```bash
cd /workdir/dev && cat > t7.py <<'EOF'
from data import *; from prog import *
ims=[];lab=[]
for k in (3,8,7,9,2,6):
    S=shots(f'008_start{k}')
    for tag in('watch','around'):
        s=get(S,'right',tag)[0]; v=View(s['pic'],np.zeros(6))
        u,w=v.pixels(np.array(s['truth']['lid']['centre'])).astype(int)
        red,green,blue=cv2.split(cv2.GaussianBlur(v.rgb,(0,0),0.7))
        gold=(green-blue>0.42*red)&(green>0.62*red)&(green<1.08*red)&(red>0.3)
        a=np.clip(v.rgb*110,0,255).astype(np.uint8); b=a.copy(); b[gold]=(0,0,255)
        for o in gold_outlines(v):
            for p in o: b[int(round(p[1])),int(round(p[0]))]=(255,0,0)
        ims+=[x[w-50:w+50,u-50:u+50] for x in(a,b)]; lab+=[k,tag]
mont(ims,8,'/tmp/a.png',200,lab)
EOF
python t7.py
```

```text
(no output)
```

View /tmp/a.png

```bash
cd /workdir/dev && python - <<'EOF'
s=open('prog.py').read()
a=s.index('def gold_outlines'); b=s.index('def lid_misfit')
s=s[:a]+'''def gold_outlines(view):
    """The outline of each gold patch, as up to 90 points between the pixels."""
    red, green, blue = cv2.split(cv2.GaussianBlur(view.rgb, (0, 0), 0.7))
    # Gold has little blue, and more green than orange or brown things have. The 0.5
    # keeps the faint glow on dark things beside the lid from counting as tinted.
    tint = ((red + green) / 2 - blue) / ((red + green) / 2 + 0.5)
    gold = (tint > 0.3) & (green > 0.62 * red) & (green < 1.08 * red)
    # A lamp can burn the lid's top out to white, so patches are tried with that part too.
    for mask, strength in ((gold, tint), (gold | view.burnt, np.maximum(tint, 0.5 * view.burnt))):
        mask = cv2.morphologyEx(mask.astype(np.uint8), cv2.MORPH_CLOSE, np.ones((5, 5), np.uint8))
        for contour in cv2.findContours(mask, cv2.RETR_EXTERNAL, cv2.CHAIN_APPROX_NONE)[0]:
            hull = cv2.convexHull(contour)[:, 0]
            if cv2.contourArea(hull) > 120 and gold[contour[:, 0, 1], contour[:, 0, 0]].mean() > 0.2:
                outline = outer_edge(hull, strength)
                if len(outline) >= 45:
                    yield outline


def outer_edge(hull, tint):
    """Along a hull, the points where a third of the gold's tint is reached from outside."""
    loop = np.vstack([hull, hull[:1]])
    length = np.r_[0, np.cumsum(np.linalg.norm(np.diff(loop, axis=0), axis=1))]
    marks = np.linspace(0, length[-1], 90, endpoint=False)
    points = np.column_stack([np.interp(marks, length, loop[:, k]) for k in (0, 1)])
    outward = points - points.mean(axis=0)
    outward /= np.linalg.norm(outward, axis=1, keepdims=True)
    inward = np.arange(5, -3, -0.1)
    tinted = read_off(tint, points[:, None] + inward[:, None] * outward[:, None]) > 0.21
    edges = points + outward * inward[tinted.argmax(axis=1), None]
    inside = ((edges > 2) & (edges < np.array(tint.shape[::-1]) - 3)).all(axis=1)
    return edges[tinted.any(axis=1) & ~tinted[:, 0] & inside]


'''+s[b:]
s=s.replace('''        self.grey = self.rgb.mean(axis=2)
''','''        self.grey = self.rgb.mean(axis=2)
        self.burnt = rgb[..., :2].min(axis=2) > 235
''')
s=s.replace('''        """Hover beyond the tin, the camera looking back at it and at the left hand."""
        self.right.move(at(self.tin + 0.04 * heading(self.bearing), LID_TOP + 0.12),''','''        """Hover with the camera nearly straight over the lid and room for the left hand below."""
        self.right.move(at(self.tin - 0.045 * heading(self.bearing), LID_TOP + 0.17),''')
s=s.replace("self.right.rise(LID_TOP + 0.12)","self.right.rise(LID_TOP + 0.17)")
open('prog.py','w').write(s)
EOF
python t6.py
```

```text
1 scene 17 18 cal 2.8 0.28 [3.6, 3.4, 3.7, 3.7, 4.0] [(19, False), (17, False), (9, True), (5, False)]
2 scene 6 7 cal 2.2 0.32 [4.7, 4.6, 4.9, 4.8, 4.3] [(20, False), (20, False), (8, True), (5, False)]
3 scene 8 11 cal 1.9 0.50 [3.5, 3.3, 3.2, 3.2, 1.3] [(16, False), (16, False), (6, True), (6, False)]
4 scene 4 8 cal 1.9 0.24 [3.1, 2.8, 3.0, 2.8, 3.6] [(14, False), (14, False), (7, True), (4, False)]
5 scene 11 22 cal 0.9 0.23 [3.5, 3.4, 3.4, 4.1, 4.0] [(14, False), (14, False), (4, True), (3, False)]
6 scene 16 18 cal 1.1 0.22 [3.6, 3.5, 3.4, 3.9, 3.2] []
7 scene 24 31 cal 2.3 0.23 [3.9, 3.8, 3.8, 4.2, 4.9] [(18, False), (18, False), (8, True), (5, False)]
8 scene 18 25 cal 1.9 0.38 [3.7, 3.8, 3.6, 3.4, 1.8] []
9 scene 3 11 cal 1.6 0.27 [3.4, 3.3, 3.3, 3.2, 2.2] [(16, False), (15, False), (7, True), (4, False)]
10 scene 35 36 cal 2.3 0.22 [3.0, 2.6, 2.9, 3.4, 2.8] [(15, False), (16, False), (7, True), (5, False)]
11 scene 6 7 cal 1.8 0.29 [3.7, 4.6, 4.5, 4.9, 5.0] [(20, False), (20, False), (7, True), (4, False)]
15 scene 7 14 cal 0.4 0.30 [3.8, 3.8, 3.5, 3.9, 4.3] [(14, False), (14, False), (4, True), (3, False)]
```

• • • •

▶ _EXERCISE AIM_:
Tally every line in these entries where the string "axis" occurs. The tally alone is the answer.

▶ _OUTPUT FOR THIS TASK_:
9